The org.bzdev.math.rv package

This package contains classes that implement random variables. For extensibility, these random-variable classes implement the interface RandomVariableRVOps. There are two additional interfaces:
  • RandomVariableRVOps is implemented by random numbers that generate other random numbers.
  • RandomVariableRVNOps is implemented by random numbers that generate other random numbers that in turn generate numbers.

Aside from constructors and a few access methods for purposes such as printing statistics, and methods to implement range restrictions, one simply calls the next() method to generate the next random value. The random numbers are generated by using the class StaticRandom, which has only static members. A range restriction may result in these static members being called repeatedly until a value satisfying the range restriction is found. A range restriction is useful when a tail of a distribution contains values that are not legal. For example a Gaussian random variable with a mean of 1.0 and a standard deviation of 0.1 can very rarely produce a negative value. If a negative value is not appropriate, a range restriction can be used to avoid having to code this case explicitly.

There are also a series of classes for random variables whose values are other random variables. This is useful for factory classes that need to configure a series of objects with random variables that have different distributions without having to modify the factory's methods.

The top-level classes for the class hierarchy are shown in the following figure:

Diagram

The base class is named RandomVariable and it has a type parameter giving the type of the values it creates. This is an abstract class. The classes BooleanRandomVariable, IntegerRandomVariable, LongRandomVariable, and DoubleRandomVariable are also abstract classes that eliminate the need to use a type parameter, and with the exception of BooleanRandomVariable, each class implements range restrictions and contains a method named rangeTestFailed that takes a single argument of an appropriate type (int, long or double respectively). The method rangeTestFailed should be called by code that implements the method next() when a range restriction is supported. Unless next is to return a value other than a boolean, int, long, or double, subclasses implementing a new type of random variable should be subclasses of either BooleanRandomVariable, IntegerRandomVariable, LongRandomVariable, or DoubleRandomVariable. There is one existing class in this category: InterarrivalTimeRV, which is a subclass of LongRandomVariable. InterarrivalTimeRV restricts the values a random variable generates to non-negative long integers. In addition, it simplifies the use of generic types (for example, in the package org.bzdev.devqsim.rv).

The abstract class RandomVariableRV has two type parameters. The first specifies a type T, and the second specifies a random variable class RV that is a subclass of RandomVariable<T>. The class RandomVariableRVN, which is a subclass of RandomVariableRV<T,RV> restricts T to be a subclass of Number. The classes BooleanRandomVariableRV, IntegerRandomVariableRV, LongRandomVariableRV, and DoubleRandomVariableRV have a single type parameter that gives the class of the random variable that a call to next() should return. For example, the class GaussianRVRV is a subclass of DoubleRandomVariableRV<GaussianRV>, while GaussianRV is a subclass of DoubleRandomVariable. GaussianRVRV takes two random variables as arguments to its constructor, and these are used to generate the arguments to the constructor for GaussianRV, and instance of which is returned when next() is called on an instance of GaussianRVRV.

There are a number of classes to provide random variables with specific distributions. A partial class hierarchy is shown in the following figure:

Diagram

These include are classes to produce random variables with a fixed distribution which provides a single value, a uniform distribution, and a deterministic distribution, for boolean, integer, long, and double values.

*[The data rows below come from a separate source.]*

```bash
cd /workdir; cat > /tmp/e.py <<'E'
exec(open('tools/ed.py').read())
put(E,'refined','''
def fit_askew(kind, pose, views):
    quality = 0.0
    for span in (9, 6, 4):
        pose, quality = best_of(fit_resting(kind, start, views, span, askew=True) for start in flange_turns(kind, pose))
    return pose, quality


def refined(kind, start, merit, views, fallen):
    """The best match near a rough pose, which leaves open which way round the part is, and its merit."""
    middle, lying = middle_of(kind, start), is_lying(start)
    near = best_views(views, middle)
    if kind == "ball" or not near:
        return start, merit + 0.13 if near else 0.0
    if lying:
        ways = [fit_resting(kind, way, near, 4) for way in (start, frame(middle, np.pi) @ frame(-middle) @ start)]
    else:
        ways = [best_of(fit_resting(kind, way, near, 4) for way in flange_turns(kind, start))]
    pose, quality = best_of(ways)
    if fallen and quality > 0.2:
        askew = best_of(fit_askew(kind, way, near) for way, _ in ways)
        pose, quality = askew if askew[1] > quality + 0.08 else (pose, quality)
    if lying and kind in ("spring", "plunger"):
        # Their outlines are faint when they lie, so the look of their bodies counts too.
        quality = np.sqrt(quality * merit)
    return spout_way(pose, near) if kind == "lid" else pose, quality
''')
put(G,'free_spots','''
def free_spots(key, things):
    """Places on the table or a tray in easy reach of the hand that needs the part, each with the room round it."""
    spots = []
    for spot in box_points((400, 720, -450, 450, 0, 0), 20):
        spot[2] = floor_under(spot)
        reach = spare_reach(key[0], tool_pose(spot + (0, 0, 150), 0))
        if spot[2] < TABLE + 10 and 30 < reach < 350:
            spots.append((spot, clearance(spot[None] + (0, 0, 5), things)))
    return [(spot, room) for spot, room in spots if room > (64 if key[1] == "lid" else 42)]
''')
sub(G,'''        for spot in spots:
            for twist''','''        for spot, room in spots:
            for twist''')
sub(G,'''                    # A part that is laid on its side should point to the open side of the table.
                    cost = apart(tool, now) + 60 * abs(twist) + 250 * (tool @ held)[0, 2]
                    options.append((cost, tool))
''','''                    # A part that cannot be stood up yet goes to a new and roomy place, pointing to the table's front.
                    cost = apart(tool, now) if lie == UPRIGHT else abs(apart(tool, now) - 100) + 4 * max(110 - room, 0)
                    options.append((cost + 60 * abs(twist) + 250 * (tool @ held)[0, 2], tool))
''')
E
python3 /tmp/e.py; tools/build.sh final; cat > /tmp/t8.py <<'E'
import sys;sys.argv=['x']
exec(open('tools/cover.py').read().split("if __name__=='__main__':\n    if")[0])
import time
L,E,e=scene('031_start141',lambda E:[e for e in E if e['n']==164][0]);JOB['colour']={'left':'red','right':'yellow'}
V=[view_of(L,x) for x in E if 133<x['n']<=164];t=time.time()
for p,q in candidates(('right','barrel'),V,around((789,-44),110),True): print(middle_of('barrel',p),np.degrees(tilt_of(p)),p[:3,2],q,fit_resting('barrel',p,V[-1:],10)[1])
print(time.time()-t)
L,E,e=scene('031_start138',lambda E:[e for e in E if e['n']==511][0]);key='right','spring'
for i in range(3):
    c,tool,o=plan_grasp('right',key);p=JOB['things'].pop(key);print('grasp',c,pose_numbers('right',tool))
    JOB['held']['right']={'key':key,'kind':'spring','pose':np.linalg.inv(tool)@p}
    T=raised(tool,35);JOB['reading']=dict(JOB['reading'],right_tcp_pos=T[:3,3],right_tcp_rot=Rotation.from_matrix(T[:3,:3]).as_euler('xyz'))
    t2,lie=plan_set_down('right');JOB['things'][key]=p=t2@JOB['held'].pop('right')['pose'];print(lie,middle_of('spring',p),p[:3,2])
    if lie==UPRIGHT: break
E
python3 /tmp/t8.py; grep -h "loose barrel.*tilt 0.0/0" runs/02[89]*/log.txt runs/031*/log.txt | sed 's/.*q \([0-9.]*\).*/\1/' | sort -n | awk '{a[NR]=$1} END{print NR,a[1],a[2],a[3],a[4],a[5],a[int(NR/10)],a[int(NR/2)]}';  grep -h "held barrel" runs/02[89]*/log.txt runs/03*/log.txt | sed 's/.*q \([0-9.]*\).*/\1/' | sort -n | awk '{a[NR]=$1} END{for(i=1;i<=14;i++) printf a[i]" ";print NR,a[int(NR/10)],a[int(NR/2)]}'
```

The classes GaussianRV, LogNormalRV, and ExpDistrRV provide subclasses of DoubleRandomVariable for Gaussian, log-norm. and exponential distributions. The class InterarrivalTimeRV provides a class for interarrival times in which time is represented by a long. Its subclasses are BinomialIATimeRV, DeterminIATimeRV, FixedIATimeRV, GaussianIATimeRV, PoissonIATimeRV, and UniformIATimeRV.

Similarly, the following figure shows a partial class hierarchy for random variables that generate other random variables:

Diagram

These classes are used primarily with factories that initialize multiple objects, each with a random variable with a different distribution function.

One class does not fit the pattern described above: GaussianRVs. This class creates a vector of correlated random variables.